El Arco de Trajano en Benevento, Italia.
Bajo el sol ardiente de la Bética nació un niño destinado a cambiar el mundo. Nadie en aquella tierra fértil del sur imaginaba que aquel hispano, de mirada clara y carácter práctico, llegaría a gobernar Roma y extender sus dominios hasta límites jamás soñados. Su nombre era Marco Ulpio Trajano, y el destino pareció esperar a que él apareciera para mostrar de qué era capaz la grandeza humana.
Trajano creció entre hombres que valoraban la disciplina y la palabra dada. De ellos aprendió que el poder solo tenía sentido si estaba al servicio de la justicia y del bienestar común. Quizá por eso, aun cuando su figura quedaría ligada para siempre a conquistas espectaculares, fueron sus obras civiles, y no sus victorias militares, las que sellaron su lugar en la historia.
Cuando Roma lo proclamó emperador, el Imperio ya era vasto; pero bajo su mando alcanzó su máxima expansión. Sus legiones atravesaron bosques, montañas y desiertos, empujando las fronteras hasta lo que hoy son Rumanía, Irak, Siria, Jordania e incluso Afganistán. Pero Trajano, pese a ser un general brillante, volvía siempre su mirada hacia otro sueño: construir un mundo más sólido, más unido, más digno.
çEscultura de Trajano en el Palacio Real de Madrid.
Fue entonces cuando apareció en su vida Apolodoro de Damasco, aquel ingeniero capaz de imaginar lo imposible. Juntos dieron forma a prodigios que, siglos después, aún desafían al tiempo. El acueducto de Segovia, el puente de Alcántara, el embalse de Proserpina, el majestuoso mercado traiano del Quirinal —primer centro comercial cerrado del mundo— y, sobre todo, aquel puente temerario sobre el Danubio, en tierras de Dacia, que parecía flotar sobre la corriente como una osadía hecha piedra.
Roma, bajo su mandato, se transformó. Calles, puertos, foros, vías… Todo adquirió un nuevo orden, una lógica que conectaba ciudades lejanas y hacía palpitar un imperio entero al ritmo de una sola idea: "el bienestar de los pueblos que lo formaban". La Columna Trajana se alzó como un pergamino tallado en mármol, narrando sin palabras las gestas del emperador; y, en su base, Trajano dispuso que un día descansaran sus cenizas, como si quisiera que su cuerpo permaneciera en la piedra que contaba su vida.

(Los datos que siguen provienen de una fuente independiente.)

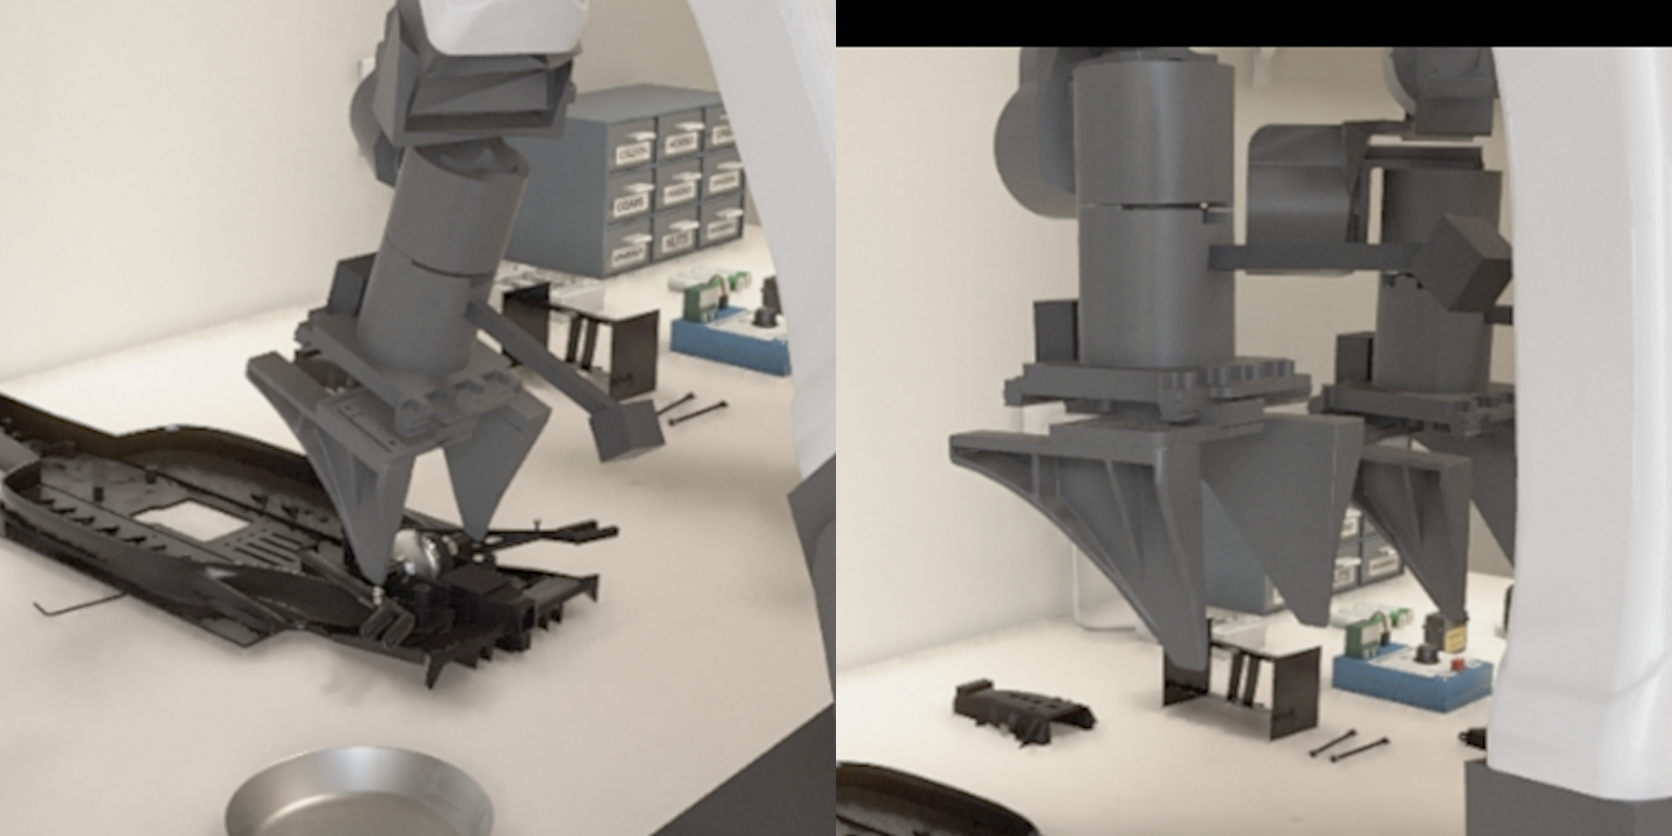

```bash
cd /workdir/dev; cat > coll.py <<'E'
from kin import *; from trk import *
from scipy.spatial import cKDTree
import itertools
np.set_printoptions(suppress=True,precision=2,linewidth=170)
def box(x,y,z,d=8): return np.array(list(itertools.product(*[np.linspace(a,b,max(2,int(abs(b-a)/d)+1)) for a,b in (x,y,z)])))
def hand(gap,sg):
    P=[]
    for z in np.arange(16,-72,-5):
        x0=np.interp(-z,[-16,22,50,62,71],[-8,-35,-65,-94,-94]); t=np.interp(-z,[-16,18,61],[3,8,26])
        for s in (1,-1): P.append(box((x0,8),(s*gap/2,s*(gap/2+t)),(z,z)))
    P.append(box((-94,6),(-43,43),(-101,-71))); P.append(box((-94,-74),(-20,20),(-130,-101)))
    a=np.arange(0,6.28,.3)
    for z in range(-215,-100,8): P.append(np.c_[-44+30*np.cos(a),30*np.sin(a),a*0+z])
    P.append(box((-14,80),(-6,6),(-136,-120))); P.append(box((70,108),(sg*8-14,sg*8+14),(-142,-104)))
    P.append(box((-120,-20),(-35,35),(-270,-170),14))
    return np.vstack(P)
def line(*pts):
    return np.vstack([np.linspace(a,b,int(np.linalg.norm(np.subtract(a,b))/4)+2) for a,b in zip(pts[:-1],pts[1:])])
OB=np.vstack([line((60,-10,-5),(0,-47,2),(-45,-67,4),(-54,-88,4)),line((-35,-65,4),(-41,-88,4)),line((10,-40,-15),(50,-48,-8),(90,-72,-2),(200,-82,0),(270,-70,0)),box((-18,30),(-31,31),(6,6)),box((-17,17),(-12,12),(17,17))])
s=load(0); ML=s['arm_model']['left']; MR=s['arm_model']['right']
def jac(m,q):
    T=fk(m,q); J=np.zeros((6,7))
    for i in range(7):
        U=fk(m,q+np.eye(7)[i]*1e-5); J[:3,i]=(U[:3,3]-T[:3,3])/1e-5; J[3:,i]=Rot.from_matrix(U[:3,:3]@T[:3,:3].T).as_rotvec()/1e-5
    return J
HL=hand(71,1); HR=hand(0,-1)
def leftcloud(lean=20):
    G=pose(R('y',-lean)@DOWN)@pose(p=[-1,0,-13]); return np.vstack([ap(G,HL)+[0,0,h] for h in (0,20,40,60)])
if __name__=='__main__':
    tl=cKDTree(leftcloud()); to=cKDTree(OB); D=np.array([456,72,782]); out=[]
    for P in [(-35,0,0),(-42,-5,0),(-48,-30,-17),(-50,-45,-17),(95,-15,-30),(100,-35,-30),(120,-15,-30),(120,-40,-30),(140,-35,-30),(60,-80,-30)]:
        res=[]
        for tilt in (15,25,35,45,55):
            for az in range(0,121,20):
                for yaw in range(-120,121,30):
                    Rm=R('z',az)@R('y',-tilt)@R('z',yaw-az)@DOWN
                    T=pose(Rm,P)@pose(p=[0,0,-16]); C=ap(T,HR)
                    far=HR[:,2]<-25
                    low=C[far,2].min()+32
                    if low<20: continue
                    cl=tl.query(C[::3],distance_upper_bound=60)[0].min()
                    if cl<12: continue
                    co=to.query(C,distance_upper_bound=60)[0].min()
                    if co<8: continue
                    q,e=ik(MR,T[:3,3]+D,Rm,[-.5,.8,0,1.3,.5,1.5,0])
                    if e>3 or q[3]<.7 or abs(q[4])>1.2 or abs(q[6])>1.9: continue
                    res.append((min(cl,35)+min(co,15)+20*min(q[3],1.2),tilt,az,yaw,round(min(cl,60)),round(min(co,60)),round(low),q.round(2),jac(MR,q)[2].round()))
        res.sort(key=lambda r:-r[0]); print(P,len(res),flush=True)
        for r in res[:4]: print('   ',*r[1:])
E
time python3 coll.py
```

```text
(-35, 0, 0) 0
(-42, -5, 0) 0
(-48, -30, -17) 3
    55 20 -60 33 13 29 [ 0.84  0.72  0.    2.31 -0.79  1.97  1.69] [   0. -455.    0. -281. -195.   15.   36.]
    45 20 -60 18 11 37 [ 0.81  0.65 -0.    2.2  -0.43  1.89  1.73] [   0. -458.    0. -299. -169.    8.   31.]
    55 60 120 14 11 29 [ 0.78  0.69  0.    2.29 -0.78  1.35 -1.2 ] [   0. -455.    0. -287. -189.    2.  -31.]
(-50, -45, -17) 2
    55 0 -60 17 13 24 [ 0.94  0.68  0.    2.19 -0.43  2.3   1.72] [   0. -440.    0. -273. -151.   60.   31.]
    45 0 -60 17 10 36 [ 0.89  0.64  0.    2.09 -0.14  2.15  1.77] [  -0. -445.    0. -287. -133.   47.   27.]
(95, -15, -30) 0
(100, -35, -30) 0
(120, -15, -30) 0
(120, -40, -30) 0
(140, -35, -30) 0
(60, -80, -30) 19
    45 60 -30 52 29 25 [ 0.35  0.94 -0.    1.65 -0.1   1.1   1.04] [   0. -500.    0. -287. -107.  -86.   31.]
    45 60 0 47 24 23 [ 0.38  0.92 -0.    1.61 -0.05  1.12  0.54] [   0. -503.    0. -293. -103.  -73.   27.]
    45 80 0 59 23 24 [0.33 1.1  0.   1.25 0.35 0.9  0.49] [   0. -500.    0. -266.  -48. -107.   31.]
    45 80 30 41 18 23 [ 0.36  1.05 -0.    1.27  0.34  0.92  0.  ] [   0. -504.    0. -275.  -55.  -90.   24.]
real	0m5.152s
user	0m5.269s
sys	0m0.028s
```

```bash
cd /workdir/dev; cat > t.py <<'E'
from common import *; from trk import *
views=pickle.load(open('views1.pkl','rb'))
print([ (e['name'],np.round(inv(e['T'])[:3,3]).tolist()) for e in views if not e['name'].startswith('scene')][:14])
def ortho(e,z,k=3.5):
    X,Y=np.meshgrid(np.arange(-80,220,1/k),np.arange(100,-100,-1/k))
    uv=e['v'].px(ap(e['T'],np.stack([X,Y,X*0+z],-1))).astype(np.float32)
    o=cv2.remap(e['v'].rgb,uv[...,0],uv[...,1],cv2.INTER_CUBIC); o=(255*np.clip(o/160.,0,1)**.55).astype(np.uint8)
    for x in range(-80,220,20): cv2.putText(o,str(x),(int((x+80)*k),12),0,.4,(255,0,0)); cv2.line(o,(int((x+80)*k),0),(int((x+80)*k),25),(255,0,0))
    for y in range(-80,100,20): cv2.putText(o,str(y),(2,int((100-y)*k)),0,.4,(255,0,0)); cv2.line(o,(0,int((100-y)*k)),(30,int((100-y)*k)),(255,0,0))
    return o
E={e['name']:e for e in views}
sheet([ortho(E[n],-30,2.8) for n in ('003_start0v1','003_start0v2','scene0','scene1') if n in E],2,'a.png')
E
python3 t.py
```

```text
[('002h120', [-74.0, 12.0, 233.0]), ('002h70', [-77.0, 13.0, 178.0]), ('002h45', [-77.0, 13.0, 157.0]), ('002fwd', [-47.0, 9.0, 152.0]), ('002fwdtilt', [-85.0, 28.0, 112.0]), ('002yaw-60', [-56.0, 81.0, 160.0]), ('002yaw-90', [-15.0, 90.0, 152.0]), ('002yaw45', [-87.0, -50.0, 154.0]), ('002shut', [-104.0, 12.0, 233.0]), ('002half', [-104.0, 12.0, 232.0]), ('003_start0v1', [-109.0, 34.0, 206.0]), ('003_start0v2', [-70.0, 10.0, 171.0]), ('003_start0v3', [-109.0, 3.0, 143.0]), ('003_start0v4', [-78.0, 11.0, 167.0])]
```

Pero ninguna obra refleja tanto su audacia como sus guerras dacias. Fue allí donde ideó pontones móviles que cruzaban el Danubio como si fuesen piezas de un gigantesco rompecabezas; allí donde torres flotantes vomitaban flechas como granizo; allí donde Apolodoro, con manos de genio, construyó el puente que aún hoy parece obra de otro mundo. Conquistó Dacia, sí, pero el precio no fue el del saqueo, sino el de unir territorios que hasta entonces parecían inconquistables.
Aun así, Trajano nunca dejó de preguntarse: ¿Puede Roma sostener tanto territorio? Tras las campañas contra los partos, una duda silenciosa empezó a acompañarlo. El cansancio no era militar, sino espiritual. Quien comprende la fragilidad de los hombres carga un peso más grande que quien lleva una espada.
En el año 117, en medio de ese cansancio profundo, la enfermedad —una neumonía oculta bajo una hidropesía traicionera— lo doblegó. El emperador que había llevado a Roma al cenit del poder, el hispano culto y justo, el hombre que construyó más puentes que templos, exhaló su último aliento lejos de su Bética natal. Su cuerpo murió, pero su legado quedó anclado en cada piedra colocada, en cada vía tendida, en cada idea que, aun siglos después, sigue recordando que hubo un emperador que brilló bajo el sol.
Un emperador para quien el poder, sin justicia, no valía nada.
Trajano, cuyo nombre completo era Marco Ulpio Trajano, líder militar y emperador romano que gobernó desde el año 98 hasta el 117 d.C. Su gobierno marcó uno de los períodos más prósperos y expansivos del Imperio Romano. Nació el 18 de septiembre del año 53 d.C. en la ciudad de Itálica, en la provincia romana de Hispania. Actual España.